Chapter 3.4, Problem 71E

(a.)

To determine

An equation for this tangent line.

Answer to Problem 71E

It has been determined that an equation for the given tangent line is $y=\frac{1}{e}x$ .

Explanation of Solution

Given:

The line through the origin tangent to the graph of $y=\ln x$ has slope $\frac{1}{e}$ .

Concept used:

The equation of a line passing through the origin and having slope $m$ is $y=mx$ .

Calculation:

It is given that the line through the origin tangent to the graph of $y=\ln x$ has slope $\frac{1}{e}$ .

Then, this tangent line passes through the origin and has slope $\frac{1}{e}$ .

So, $m=\frac{1}{e}$ .

Put $m=\frac{1}{e}$ in $y=mx$ to get,

  $y=\frac{1}{e}x$

This is the required equation.

Conclusion:

It has been determined that an equation for the given tangent line is $y=\frac{1}{e}x$ .

(b.)

To determine

An argument based on the graphs of $y=\ln x$ and the tangent line to explain why $\ln x<\frac{x}{e}$ for all positive $x\ne e$ .

Answer to Problem 71E

It has been explained why $\ln x<\frac{x}{e}$ for all positive $x\ne e$ .

Explanation of Solution

Given:

The line through the origin tangent to the graph of $y=\ln x$ has slope $\frac{1}{e}$ .

Concept used:

The equation of a line passing through the origin and having slope $m$ is $y=mx$ .

Calculation:

As determined previously, the equation of the tangent is $y=\frac{1}{e}x$ .

The graphs of $y=\ln x$ and $y=\frac{1}{e}x$ are given as follows:

  

It can be seen that the graphs of $y=\ln x$ and $y=\frac{1}{e}x$ intersect when $x=e$ and other than this point, the graph of $y=\ln x$ always lies below the graph of $y=\frac{1}{e}x$ .

It should also be noted that the graph of $y=\ln x$ exists only for positive $x$ .

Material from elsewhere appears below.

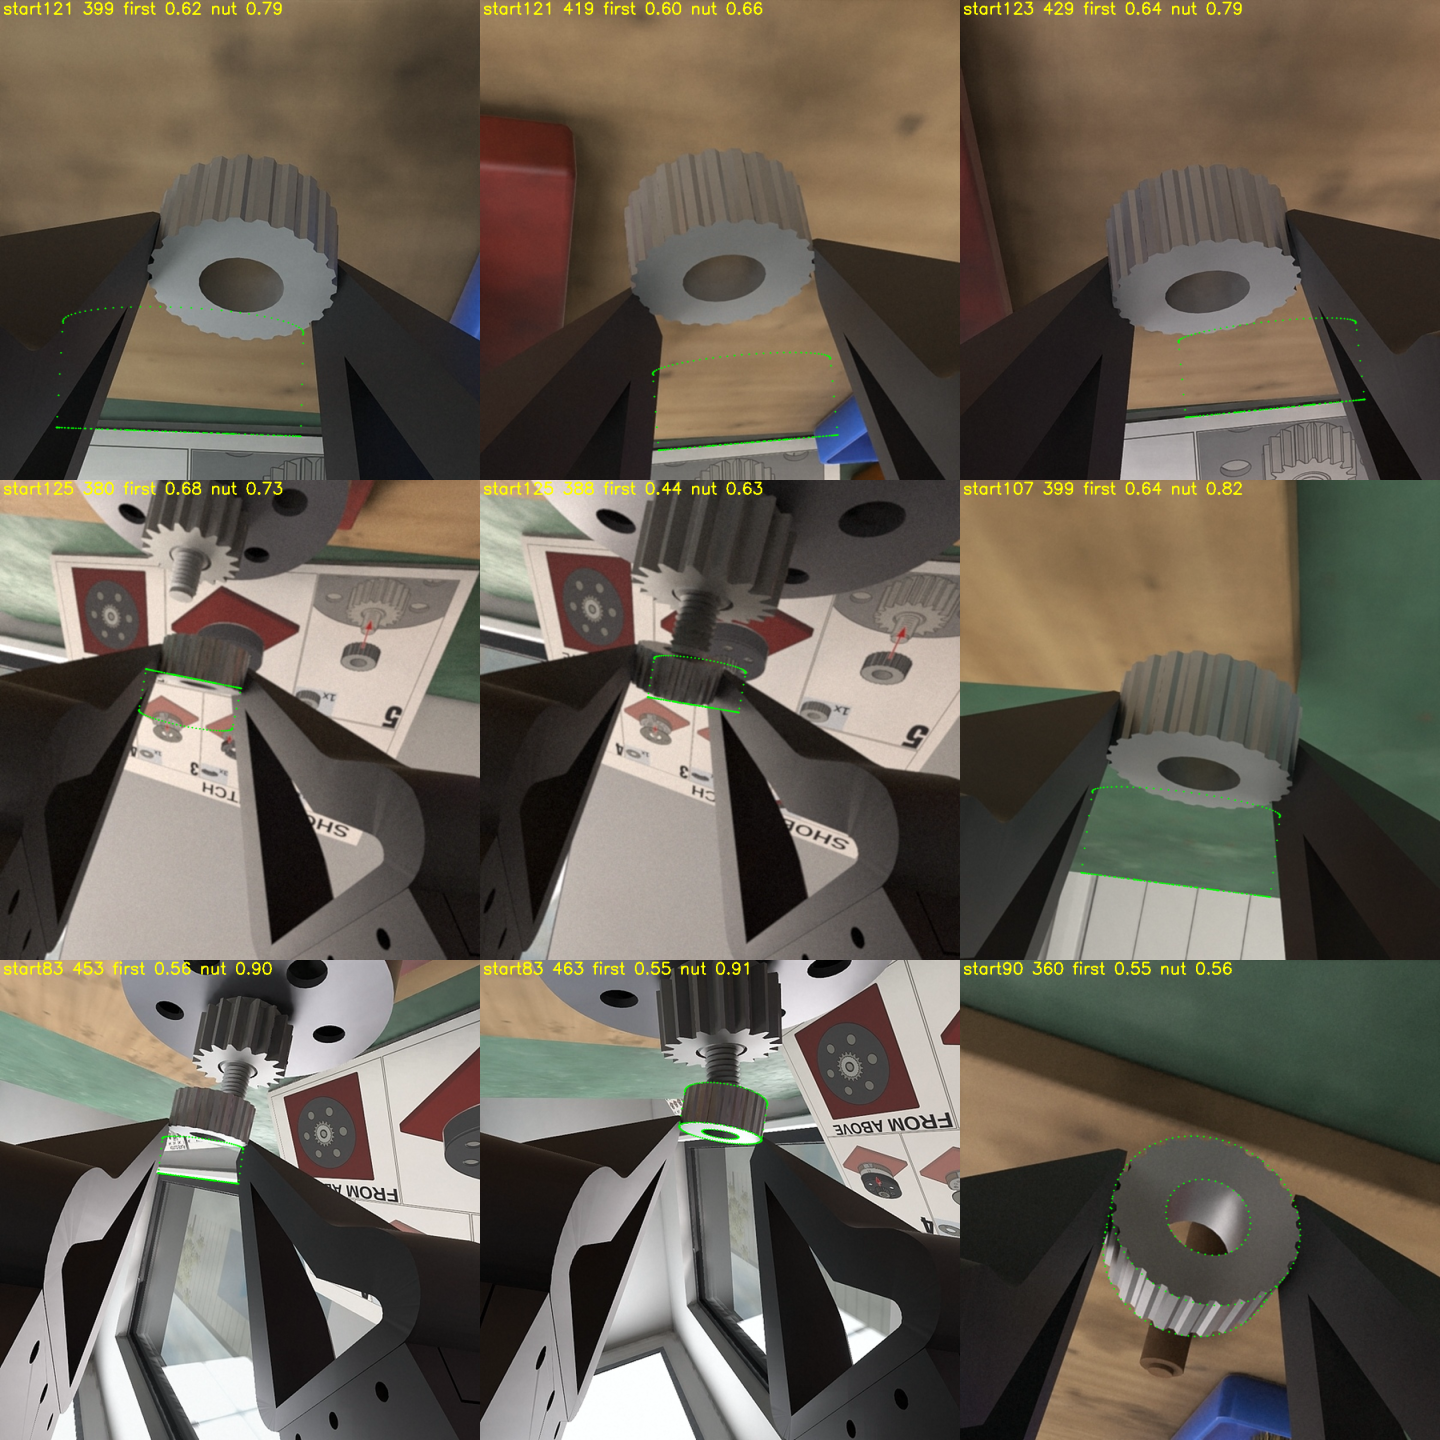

This implies that $\ln x<\frac{x}{e}$ for all positive $x\ne e$ .

This is the required proof.

Conclusion:

It has been explained why $\ln x<\frac{x}{e}$ for all positive $x\ne e$ .

(c.)

To determine

To Show: $\ln \left(x^e\right)<x$ for all positive $x\ne e$ .

Answer to Problem 71E

It has been shown that $\ln \left(x^e\right)<x$ for all positive $x\ne e$ .

Explanation of Solution

Given:

The line through the origin tangent to the graph of $y=\ln x$ has slope $\frac{1}{e}$ .

Concept used:

The equation of a line passing through the origin and having slope $m$ is $y=mx$ .

Calculation:

As shown previously, $\ln x<\frac{x}{e}$ for all positive $x\ne e$ .

Since $e>0$ , multiplying both sides of an inequality by $e$ does not change the inequality.

Now, $\ln x<\frac{x}{e}$ for all positive $x\ne e$ .

Multiplying both sides of the above inequality by $e$ ,

  $e\ln x<x$ for all positive $x\ne e$ .

Simplifying using property of logarithm,

  $\ln \left(x^e\right)<x$ for all positive $x\ne e$ .

This is the required proof.

Conclusion:

It has been shown that $\ln \left(x^e\right)<x$ for all positive $x\ne e$ .

(d.)

To determine

To Show: $x^e<e^x$ for all positive $x\ne e$ .

Answer to Problem 71E

It has been shown that $x^e<e^x$ for all positive $x\ne e$ .

Explanation of Solution

Given:

The line through the origin tangent to the graph of $y=\ln x$ has slope $\frac{1}{e}$ .

Concept used:

The equation of a line passing through the origin and having slope $m$ is $y=mx$ .

Calculation:

As shown previously, $\ln \left(x^e\right)<x$ for all positive $x\ne e$ .

Since the exponential function, $e^x$ is an increasing function, $a<b$ implies $e^a<e^b$ .

Now, $\ln \left(x^e\right)<x$ for all positive $x\ne e$ .

This implies that $e^{\ln \left(x^e\right)}<e^x$ for all positive $x\ne e$ .

Simplifying, $x^e<e^x$ for all positive $x\ne e$ .

This is the required proof.

Conclusion:

It has been shown that $x^e<e^x$ for all positive $x\ne e$ .

(e.)

To determine

Which is bigger; ${\pi }^e$ or $e^{\pi }$ .

Answer to Problem 71E

It has been determined that that $e^{\pi }$ is bigger than ${\pi }^e$ .

Explanation of Solution

Given:

The line through the origin tangent to the graph of $y=\ln x$ has slope $\frac{1}{e}$ .

Concept used:

The equation of a line passing through the origin and having slope $m$ is $y=mx$ .

Calculation:

As shown previously, $x^e<e^x$ for all positive $x\ne e$ .

Put $x=\pi$ in the above inequality to get,

  ${\pi }^e<e^{\pi }$

This implies that $e^{\pi }$ is bigger than ${\pi }^e$ .

Conclusion:

It has been determined that that $e^{\pi }$ is bigger than ${\pi }^e$ .